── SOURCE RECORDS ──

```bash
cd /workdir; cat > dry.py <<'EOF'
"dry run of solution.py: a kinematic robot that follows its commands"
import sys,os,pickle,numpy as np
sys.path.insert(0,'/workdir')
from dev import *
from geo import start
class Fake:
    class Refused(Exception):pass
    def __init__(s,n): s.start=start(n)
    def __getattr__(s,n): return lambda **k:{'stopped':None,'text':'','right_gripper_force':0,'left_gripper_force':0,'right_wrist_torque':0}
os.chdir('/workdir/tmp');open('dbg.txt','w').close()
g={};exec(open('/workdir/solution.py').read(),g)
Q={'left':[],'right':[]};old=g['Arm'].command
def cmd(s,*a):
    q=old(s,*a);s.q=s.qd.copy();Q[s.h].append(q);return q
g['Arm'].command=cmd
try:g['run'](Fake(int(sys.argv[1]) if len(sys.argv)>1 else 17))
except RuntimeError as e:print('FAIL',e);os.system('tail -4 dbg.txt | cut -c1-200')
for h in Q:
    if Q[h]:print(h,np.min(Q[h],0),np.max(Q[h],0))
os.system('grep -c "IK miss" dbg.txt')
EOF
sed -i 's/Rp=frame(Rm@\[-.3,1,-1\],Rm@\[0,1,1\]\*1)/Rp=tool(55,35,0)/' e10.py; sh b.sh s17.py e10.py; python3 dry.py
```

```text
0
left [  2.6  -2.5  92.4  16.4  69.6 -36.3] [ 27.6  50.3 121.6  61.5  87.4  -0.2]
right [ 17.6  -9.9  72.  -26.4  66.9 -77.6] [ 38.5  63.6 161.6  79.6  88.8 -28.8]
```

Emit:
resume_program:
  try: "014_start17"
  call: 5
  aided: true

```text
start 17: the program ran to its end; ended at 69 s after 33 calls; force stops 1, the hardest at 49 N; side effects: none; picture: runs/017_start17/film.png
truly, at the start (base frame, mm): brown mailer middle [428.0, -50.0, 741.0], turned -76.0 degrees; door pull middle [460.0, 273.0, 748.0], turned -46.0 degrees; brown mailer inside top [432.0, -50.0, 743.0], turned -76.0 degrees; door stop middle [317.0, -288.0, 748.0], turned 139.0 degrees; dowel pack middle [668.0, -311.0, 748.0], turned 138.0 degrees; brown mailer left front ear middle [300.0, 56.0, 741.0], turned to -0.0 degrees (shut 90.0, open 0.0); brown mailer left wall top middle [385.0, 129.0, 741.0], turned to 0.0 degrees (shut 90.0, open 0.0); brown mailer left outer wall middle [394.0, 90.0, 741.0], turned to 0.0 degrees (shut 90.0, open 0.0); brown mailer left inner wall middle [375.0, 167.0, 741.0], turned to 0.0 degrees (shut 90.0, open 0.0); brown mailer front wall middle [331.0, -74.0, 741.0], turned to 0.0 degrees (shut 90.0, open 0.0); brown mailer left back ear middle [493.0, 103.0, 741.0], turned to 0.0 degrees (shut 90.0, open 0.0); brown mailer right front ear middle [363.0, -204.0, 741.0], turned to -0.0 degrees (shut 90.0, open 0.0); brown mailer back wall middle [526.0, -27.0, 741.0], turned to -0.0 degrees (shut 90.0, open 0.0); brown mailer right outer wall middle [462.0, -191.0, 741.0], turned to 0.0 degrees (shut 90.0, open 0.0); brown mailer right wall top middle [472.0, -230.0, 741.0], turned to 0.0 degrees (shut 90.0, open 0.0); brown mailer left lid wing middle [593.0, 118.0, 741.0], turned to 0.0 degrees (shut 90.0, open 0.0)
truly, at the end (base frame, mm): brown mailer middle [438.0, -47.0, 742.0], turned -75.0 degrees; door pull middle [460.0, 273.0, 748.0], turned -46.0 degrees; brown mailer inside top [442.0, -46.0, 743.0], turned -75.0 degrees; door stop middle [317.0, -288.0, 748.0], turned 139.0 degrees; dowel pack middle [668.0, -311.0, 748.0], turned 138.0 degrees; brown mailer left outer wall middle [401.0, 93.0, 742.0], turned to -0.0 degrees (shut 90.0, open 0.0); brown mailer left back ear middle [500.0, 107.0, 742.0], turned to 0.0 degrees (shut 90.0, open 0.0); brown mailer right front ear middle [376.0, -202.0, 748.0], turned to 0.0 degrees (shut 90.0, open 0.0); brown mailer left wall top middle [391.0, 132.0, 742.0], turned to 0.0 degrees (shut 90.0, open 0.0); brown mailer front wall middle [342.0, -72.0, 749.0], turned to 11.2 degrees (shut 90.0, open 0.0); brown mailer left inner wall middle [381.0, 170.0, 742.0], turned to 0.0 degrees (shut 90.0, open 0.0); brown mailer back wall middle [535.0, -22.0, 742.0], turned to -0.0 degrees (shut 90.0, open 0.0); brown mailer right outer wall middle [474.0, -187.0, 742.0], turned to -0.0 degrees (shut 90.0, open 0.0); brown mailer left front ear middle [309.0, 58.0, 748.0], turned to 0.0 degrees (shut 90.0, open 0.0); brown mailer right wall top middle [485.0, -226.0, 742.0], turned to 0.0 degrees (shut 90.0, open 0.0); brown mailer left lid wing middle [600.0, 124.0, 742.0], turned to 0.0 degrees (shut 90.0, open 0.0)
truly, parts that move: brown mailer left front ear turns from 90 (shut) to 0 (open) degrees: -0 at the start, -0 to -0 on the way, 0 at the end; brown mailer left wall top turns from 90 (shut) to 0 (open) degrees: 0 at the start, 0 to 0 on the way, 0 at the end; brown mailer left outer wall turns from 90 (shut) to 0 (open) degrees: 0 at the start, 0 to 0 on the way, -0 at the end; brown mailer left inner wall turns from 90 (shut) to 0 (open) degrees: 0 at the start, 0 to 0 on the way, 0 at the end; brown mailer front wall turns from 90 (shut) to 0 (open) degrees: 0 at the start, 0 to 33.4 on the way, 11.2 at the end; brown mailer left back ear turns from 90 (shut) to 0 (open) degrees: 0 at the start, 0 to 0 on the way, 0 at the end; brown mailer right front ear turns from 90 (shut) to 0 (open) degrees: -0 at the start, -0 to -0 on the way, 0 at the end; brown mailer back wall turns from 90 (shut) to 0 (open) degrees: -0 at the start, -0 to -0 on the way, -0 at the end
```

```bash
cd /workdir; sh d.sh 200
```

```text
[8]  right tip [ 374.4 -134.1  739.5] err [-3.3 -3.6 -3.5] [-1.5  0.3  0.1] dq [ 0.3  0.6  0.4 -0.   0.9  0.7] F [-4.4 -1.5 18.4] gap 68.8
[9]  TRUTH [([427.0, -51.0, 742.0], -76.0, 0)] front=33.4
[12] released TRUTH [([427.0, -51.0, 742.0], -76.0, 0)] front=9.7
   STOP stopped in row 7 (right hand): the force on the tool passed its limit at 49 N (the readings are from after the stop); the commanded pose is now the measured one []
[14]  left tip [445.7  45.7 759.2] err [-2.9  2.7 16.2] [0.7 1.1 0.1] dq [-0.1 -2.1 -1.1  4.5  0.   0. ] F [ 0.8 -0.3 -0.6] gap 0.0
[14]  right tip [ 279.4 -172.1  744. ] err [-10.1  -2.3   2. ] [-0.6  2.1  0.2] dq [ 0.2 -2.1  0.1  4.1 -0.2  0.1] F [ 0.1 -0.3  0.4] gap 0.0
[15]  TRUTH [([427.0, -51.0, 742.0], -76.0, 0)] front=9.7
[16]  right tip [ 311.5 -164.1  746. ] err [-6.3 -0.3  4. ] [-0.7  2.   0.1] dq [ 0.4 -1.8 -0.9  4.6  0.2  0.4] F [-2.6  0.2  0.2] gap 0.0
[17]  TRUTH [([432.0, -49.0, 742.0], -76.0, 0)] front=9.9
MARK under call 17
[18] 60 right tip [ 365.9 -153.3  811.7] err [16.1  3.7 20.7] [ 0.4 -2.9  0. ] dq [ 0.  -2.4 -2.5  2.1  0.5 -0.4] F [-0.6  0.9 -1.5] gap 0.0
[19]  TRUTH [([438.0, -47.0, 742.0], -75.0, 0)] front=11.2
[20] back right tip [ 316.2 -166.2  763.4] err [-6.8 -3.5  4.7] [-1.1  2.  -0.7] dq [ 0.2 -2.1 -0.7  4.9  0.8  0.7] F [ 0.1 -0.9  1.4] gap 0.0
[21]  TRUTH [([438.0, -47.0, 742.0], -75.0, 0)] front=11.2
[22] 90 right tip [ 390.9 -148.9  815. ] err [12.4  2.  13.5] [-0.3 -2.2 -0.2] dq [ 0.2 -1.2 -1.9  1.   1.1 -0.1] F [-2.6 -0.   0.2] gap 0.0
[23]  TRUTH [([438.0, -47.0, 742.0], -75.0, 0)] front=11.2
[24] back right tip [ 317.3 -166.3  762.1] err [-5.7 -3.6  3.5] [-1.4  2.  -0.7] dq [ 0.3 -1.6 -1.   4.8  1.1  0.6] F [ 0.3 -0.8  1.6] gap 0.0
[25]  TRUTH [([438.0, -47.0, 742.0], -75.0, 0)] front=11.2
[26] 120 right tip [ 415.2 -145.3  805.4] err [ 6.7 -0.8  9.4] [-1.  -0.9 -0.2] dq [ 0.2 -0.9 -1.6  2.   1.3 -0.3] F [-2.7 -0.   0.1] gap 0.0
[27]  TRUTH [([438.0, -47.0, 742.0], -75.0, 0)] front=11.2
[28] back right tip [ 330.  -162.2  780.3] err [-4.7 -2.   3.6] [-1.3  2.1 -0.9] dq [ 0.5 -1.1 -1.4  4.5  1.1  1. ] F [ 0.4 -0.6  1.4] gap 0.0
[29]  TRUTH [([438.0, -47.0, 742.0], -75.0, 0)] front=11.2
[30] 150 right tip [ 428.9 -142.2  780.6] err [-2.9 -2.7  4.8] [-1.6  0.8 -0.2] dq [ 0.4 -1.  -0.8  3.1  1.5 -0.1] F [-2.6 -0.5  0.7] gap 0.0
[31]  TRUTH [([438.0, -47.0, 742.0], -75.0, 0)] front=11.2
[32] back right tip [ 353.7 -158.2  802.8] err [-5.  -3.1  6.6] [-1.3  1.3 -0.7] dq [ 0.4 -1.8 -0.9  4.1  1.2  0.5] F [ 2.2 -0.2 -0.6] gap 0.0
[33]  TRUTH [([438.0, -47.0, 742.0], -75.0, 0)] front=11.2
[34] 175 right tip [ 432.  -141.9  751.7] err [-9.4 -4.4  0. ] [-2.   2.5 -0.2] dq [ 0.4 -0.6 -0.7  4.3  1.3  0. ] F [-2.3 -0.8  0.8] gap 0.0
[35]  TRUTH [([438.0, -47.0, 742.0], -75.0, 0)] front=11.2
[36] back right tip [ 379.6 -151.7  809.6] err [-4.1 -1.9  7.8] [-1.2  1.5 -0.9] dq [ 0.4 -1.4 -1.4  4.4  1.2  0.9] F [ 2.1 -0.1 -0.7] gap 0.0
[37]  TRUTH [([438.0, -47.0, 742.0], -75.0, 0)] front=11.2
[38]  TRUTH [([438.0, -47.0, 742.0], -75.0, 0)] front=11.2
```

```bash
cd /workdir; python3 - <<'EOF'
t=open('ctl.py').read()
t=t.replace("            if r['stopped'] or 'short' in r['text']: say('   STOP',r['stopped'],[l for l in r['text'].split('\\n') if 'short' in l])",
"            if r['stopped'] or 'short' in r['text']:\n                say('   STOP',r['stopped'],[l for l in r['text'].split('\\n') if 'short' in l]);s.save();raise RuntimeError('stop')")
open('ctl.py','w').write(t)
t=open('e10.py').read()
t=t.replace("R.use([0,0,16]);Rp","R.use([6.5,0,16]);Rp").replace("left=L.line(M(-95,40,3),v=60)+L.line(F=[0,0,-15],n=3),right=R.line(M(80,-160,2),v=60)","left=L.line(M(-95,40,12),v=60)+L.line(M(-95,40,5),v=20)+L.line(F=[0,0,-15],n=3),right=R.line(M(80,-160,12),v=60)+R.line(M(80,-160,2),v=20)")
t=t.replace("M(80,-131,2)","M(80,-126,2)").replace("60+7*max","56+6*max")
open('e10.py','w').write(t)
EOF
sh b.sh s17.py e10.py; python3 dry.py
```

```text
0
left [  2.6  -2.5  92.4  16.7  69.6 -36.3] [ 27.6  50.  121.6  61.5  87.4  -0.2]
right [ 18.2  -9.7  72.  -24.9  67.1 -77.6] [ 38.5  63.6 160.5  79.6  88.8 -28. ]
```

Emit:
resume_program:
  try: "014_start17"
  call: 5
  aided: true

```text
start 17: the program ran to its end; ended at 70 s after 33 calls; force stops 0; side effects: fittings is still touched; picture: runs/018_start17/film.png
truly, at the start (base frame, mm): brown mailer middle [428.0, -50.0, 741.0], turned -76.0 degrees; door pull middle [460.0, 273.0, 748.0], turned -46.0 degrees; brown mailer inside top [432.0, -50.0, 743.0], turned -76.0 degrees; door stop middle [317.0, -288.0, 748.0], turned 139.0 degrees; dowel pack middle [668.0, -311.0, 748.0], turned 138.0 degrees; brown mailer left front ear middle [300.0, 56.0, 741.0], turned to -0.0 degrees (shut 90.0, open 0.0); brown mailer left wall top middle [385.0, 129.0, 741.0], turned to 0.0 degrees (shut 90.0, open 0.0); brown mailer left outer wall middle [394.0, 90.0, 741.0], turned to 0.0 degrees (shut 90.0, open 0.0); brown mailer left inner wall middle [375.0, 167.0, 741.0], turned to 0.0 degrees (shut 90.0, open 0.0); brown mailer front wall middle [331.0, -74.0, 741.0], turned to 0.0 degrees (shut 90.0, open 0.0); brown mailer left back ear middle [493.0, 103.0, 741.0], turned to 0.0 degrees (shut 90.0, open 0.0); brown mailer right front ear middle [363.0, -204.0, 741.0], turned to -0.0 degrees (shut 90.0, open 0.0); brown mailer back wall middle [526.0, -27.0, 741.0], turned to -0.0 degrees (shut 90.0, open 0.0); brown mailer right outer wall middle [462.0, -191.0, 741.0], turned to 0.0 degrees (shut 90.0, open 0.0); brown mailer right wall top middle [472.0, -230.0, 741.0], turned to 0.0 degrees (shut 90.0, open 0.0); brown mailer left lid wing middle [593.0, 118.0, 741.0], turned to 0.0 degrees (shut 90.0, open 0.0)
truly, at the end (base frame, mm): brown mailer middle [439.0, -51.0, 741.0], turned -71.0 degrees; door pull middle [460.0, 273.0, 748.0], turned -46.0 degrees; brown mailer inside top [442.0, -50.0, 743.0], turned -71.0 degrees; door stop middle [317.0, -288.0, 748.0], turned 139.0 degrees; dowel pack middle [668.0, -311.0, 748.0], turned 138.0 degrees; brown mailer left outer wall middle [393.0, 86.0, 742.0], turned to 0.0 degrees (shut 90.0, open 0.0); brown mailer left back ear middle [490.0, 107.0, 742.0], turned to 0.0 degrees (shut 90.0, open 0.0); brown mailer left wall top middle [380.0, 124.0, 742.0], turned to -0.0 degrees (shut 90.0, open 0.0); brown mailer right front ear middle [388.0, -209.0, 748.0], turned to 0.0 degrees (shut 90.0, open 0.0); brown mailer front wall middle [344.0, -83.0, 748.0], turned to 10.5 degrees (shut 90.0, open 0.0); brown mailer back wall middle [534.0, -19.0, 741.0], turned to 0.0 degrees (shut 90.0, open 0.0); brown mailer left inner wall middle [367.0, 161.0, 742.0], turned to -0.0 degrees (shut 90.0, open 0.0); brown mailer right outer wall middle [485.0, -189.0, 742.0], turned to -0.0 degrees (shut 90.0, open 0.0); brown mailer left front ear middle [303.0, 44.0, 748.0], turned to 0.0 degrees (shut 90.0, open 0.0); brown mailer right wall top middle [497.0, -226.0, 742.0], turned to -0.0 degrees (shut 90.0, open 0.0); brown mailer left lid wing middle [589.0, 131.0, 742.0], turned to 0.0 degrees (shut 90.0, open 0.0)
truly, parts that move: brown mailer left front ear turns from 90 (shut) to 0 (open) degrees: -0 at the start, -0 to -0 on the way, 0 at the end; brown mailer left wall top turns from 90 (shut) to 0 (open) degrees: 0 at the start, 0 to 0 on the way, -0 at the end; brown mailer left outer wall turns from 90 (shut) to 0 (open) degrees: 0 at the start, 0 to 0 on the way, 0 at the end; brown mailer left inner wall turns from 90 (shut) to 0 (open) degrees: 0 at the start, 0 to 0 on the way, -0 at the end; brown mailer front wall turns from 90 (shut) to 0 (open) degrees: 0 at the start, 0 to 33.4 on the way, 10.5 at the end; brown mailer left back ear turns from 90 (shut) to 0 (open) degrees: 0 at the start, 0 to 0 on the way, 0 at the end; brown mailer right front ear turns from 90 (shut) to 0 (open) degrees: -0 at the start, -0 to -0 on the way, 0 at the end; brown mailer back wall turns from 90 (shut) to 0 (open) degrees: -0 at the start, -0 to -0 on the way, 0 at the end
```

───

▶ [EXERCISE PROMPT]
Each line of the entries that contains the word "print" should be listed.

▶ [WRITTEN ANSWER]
except RuntimeError as e:print('FAIL',e);os.system('tail -4 dbg.txt | cut -c1-200')
    if Q[h]:print(h,np.min(Q[h],0),np.max(Q[h],0))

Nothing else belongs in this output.